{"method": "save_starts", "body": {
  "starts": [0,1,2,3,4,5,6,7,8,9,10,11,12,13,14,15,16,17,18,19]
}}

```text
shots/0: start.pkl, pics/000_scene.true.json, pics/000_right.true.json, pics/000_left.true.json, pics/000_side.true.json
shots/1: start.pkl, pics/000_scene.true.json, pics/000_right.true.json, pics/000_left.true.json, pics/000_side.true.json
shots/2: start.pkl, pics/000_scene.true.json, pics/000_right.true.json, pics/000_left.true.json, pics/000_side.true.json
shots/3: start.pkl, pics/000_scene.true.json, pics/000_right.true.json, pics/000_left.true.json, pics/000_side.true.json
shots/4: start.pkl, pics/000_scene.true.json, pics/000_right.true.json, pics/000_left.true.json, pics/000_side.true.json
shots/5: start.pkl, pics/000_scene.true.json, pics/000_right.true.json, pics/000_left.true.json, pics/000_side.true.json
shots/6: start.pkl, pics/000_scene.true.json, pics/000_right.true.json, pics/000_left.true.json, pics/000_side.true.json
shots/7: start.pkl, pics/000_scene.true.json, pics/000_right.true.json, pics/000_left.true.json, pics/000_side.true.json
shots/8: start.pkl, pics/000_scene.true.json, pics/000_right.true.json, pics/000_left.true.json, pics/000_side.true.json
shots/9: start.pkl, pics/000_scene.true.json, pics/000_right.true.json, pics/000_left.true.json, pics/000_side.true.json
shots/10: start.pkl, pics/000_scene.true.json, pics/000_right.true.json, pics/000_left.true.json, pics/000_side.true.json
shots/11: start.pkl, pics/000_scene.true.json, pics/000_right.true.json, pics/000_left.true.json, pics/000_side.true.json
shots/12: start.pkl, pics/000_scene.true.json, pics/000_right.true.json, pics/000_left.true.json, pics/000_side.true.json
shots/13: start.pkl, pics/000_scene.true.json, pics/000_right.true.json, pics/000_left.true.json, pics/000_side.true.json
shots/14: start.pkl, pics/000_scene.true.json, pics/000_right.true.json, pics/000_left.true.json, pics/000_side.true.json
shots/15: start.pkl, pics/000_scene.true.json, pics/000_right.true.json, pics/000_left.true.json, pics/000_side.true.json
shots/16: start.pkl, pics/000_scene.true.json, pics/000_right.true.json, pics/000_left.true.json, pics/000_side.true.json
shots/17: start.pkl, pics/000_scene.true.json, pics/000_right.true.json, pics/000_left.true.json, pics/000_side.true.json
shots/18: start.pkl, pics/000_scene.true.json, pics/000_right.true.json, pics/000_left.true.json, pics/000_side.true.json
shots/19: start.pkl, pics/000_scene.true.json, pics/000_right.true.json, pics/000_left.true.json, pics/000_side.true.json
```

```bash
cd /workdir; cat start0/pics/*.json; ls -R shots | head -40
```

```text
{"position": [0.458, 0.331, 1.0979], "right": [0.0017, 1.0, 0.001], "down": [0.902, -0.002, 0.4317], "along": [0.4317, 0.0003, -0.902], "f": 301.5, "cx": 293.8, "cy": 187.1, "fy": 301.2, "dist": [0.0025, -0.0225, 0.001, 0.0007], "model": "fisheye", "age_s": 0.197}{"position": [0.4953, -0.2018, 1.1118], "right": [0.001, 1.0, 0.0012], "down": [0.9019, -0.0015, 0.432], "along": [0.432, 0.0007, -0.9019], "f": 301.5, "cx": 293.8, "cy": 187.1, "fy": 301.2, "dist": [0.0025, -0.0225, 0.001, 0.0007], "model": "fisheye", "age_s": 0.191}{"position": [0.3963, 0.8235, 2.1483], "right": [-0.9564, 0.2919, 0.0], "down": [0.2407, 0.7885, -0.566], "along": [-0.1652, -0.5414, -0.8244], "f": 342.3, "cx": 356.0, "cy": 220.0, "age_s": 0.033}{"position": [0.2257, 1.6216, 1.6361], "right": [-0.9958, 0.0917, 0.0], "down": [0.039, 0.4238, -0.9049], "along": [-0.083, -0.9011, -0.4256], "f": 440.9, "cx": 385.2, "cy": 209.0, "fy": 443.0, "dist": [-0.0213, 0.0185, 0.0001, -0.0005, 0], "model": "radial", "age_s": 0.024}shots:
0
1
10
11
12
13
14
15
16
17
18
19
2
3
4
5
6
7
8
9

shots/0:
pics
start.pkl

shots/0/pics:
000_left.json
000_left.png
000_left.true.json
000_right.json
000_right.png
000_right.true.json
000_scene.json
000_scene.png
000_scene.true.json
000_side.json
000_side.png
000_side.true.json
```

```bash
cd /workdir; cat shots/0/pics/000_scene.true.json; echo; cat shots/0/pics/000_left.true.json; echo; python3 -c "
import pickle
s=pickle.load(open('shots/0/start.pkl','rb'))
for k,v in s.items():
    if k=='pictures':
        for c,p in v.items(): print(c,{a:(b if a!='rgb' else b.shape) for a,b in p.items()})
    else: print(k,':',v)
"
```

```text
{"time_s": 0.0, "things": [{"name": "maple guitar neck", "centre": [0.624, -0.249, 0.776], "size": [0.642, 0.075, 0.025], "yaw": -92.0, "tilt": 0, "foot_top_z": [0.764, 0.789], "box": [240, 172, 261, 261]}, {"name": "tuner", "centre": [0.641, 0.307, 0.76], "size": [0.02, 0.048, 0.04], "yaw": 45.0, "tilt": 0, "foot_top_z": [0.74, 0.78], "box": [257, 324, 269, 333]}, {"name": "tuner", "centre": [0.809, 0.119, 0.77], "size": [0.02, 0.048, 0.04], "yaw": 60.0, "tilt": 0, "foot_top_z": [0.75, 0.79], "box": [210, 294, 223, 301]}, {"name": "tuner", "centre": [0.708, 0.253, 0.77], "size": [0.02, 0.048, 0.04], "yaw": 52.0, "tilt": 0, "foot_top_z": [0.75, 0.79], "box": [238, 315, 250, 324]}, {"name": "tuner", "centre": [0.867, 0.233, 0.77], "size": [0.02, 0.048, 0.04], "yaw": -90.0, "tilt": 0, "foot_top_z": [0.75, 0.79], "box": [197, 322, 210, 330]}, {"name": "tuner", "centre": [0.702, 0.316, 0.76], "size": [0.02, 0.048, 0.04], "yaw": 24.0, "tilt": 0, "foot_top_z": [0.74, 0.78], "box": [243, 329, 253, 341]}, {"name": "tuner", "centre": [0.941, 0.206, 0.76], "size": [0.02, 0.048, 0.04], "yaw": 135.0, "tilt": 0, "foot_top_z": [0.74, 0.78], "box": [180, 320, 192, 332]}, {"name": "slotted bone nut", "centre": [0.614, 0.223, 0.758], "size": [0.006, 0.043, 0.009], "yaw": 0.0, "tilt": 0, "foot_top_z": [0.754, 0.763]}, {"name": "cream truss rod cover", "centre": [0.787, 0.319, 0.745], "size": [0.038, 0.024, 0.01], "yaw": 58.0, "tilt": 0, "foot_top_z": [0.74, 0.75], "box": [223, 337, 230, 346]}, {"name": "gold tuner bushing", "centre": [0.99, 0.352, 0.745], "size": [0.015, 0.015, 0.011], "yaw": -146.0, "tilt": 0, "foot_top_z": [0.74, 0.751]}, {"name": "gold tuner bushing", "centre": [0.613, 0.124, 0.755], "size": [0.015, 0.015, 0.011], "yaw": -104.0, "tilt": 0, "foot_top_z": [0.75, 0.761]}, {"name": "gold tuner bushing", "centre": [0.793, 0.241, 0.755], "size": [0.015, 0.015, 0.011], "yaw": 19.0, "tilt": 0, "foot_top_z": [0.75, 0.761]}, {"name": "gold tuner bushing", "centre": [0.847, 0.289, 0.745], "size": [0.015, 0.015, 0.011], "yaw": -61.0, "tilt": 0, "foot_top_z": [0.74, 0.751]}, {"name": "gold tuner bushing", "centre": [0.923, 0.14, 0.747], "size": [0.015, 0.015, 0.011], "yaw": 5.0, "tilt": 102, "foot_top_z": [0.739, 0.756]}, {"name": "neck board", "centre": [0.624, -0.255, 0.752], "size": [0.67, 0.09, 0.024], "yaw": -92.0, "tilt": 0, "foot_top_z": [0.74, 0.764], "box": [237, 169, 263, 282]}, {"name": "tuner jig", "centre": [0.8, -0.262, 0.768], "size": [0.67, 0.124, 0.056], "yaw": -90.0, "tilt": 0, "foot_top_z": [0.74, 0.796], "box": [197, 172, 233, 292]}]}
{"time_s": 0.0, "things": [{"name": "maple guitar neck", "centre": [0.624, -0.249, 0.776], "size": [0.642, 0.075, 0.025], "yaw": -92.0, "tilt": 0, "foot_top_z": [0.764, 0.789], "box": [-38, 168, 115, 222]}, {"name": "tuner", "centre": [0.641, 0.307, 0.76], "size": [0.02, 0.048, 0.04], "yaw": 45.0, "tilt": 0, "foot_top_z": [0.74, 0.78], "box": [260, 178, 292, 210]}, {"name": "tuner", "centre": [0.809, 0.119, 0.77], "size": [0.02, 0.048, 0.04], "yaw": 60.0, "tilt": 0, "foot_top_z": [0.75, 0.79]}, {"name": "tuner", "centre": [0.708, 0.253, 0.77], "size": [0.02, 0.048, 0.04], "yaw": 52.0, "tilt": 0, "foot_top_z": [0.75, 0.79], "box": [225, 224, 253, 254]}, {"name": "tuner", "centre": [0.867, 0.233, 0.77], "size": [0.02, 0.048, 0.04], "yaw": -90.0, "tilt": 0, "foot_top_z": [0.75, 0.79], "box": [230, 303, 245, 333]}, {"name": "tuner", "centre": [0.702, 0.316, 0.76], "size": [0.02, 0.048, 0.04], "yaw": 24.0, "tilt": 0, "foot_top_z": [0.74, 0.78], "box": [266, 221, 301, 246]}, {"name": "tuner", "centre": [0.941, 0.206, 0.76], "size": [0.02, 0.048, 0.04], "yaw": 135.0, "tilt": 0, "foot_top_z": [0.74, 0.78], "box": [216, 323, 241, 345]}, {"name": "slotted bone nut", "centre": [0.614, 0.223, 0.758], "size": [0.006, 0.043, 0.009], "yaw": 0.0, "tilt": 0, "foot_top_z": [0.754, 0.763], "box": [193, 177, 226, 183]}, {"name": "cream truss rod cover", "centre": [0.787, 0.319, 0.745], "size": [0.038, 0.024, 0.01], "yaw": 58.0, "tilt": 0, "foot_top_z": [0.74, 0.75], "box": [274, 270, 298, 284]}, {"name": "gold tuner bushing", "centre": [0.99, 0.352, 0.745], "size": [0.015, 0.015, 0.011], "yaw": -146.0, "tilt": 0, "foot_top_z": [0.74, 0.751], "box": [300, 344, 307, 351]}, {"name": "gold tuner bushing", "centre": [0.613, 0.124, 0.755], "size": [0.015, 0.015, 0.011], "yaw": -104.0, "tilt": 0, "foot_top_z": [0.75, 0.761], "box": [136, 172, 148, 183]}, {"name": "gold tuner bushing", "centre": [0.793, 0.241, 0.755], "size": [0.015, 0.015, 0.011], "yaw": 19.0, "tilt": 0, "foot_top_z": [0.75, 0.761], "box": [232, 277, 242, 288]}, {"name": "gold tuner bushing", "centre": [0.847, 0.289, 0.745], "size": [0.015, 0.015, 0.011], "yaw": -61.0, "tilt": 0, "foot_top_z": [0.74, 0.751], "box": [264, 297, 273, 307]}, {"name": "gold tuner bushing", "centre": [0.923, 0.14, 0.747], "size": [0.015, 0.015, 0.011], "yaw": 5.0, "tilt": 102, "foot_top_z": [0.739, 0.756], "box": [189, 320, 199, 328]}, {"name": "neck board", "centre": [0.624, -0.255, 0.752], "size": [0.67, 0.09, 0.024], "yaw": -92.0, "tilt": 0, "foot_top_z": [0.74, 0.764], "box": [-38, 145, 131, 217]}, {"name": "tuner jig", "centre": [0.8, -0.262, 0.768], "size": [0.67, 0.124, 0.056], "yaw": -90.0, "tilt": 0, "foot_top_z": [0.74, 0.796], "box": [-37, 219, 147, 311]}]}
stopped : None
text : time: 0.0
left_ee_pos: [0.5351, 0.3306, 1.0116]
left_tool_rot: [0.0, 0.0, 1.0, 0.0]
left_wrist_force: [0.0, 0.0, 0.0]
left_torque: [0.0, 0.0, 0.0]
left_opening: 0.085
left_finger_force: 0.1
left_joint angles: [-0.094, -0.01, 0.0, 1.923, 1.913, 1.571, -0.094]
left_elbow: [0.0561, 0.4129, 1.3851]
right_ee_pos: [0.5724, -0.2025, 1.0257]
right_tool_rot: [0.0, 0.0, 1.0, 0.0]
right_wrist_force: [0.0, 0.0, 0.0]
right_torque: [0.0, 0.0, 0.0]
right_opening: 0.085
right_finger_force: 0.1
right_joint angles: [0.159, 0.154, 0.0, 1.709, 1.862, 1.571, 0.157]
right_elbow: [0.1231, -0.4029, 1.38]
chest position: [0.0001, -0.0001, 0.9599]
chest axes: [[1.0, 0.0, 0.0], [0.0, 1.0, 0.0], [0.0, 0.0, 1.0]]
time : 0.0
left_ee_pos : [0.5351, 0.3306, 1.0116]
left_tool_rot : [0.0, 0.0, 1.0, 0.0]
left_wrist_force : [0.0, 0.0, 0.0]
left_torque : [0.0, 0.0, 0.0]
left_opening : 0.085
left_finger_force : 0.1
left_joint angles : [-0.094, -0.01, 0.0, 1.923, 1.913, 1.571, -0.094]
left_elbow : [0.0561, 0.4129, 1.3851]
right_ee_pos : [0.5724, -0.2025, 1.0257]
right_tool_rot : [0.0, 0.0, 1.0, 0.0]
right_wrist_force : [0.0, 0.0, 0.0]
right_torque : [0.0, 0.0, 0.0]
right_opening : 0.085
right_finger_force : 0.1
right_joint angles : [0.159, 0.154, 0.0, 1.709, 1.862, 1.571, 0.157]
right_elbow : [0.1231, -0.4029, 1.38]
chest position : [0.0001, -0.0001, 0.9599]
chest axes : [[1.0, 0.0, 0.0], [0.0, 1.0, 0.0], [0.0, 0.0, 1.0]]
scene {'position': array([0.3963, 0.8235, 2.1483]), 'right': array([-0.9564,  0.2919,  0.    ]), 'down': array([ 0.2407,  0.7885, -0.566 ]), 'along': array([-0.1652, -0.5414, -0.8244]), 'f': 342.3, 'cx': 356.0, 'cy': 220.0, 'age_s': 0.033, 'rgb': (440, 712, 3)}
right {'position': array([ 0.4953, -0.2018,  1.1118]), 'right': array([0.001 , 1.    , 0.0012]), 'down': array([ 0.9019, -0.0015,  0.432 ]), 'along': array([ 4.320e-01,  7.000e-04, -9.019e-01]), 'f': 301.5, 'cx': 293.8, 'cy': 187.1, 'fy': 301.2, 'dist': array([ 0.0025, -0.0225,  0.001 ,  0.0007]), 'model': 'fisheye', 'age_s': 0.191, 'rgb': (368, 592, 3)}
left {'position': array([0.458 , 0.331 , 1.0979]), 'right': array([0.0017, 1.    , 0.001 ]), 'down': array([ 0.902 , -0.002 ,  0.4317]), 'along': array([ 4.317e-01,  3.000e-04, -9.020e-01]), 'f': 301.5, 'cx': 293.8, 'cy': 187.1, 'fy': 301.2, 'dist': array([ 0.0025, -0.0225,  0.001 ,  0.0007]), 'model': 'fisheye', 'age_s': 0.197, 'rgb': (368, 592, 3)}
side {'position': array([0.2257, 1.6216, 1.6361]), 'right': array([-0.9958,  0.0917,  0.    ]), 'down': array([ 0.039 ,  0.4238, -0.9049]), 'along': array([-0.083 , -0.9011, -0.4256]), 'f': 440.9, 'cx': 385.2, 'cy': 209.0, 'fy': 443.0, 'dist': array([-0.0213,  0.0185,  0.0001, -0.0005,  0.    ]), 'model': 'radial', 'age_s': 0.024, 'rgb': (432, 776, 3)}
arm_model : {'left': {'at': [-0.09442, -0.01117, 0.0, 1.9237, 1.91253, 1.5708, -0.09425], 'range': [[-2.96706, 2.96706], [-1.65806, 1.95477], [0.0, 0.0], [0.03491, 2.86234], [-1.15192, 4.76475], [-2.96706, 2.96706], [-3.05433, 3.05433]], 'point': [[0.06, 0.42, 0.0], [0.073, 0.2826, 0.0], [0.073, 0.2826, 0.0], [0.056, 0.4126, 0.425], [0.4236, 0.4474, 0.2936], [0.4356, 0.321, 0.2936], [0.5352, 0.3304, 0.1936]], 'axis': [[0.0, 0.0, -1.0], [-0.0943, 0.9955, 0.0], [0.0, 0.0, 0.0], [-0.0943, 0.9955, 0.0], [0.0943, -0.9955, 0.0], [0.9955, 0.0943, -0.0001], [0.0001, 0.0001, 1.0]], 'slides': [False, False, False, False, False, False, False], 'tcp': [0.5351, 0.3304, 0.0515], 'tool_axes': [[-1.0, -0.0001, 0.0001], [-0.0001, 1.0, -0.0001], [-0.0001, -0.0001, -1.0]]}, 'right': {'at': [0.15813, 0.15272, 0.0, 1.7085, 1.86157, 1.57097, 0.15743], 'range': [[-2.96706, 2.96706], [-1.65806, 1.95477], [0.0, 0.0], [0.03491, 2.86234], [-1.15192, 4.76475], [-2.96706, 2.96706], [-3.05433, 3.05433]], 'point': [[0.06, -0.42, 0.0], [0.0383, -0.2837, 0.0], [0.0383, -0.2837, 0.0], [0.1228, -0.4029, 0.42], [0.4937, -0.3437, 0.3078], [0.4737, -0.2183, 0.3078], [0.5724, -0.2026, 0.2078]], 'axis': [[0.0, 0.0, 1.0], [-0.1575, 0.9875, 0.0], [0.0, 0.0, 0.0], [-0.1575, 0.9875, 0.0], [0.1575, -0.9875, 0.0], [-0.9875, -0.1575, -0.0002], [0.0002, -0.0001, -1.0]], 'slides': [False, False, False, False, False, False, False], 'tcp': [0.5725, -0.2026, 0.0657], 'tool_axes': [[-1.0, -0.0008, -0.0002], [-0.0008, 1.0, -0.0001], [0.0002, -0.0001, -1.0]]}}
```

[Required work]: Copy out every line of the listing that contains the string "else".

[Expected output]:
        for c,p in v.items(): print(c,{a:(b if a!='rgb' else b.shape) for a,b in p.items()})
    else: print(k,':',v)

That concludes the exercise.